Figure 1: Bilirubin test before/after affinity chromatography(AC). The samples where analyzed under a UV lamp at wavelength 312 nm. Going from left to right the samples are:

  • Lysed sample of the “bad” part before AC
  • Lysed sample of the “good” part before AC
  • "Bad" part solution after AC
  • "Good" part solution after AC

It can be observed from figure 1 that UnaG fluorescence can be seen in all tubes except the third one. This supports our claim that our new part functions and provides a histidine tag to the protein, whereas the old part did not have a histidine tag and therefore it should not bind in the IMAC column.

Figure 2: SDS-PAGE gel after affinity chromatography

UnaG is approximately 15.6 kDa, showing that it is indeed in the extracted sample. Other proteins are shown, and this is likely because we used no imidazole in the initial running buffer, leading to unspecific binding. We did this to ensure that we obtained as much UnaG as possible in our sample so that we could conduct fluorescence tests visible by the naked eye. The samples are (1)the 2018 biobrick and (2) the 2016 biobrick.

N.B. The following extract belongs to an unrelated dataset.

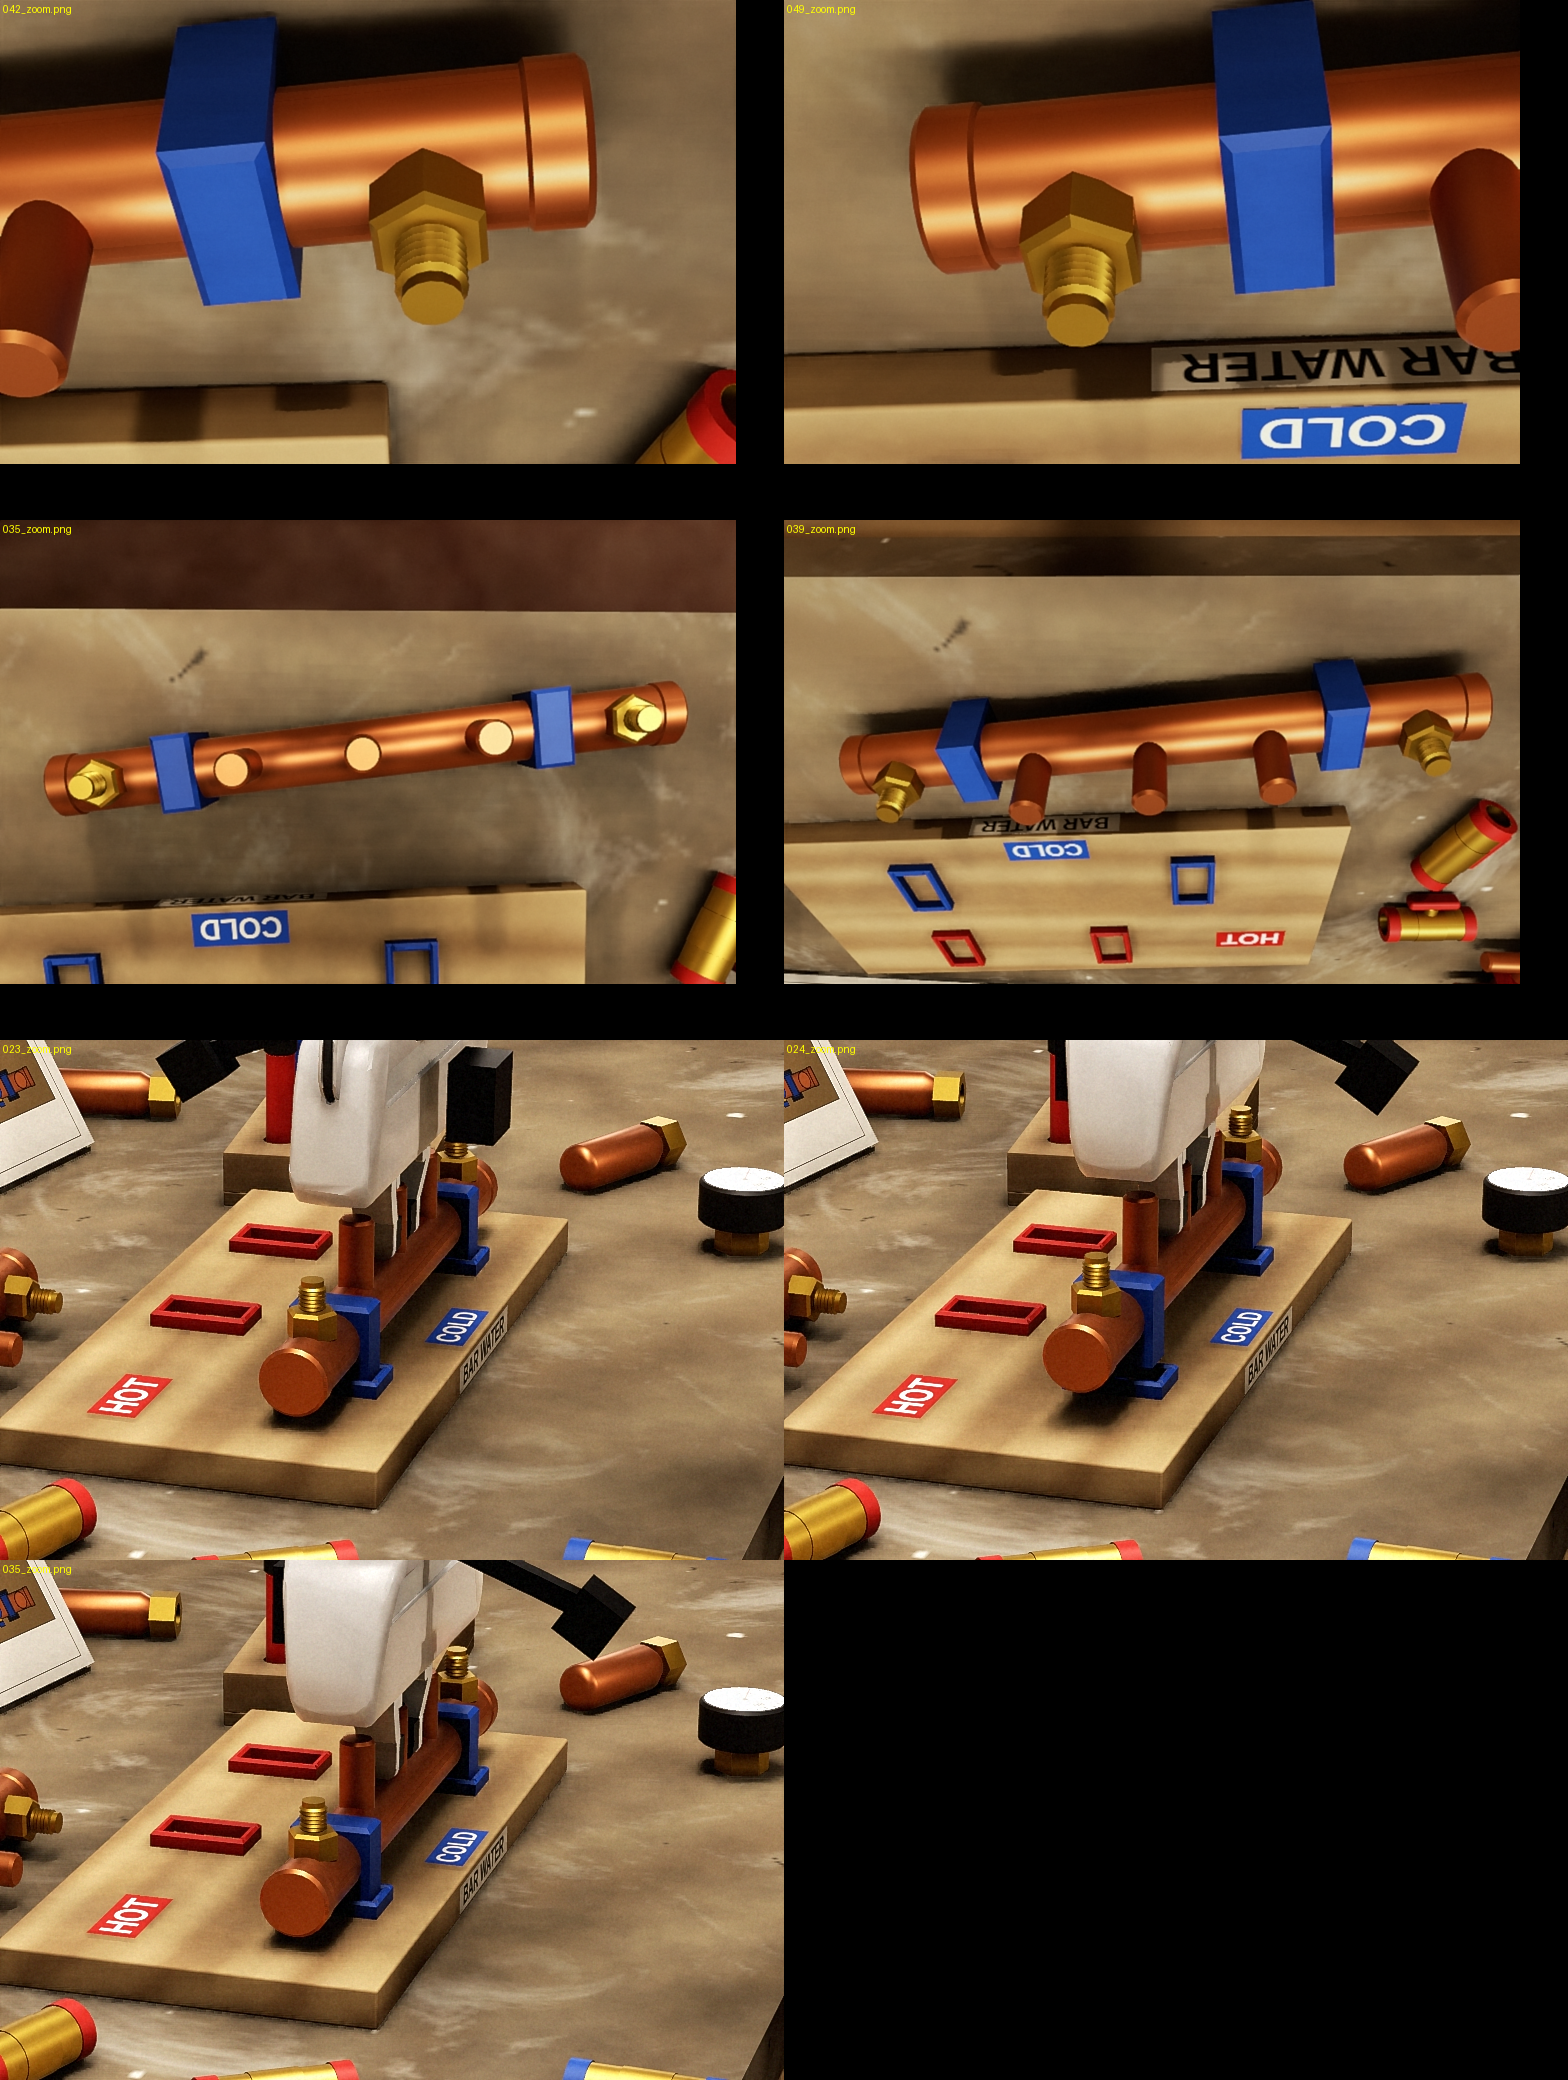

Figure 3: Fluorescence measurement of unlysed cells. From left to right: Bacterial strain BL21 transformed with a plasmid containing Part:BBa_K2669000 from 2018, Bl21 transfected with Part:BBa_K2003011 from 2016 and normal BL21 cells, all at the same OD600 value. Excitation wavelengths of 448 nm and emission wavelength 527 nm were used.


Figure 4: The supernantant of lysed cells before and after affinity chromotography. Because of our lysis method UnaG was suspended in the supernatant of the cell cultures. The left samples are supernantant containing the UnaG-protein from 2016 (Part:BBa_K2003011) and the right samples are the supernantant containing our UnaG-protein (2018).


Conclusion

The histidine tag seems to function as intended. In addition, the amount of UnaG produced seems to be sufficient to both extract the protein of interest and to observe its florescence both when cells are lysed and when they are intact.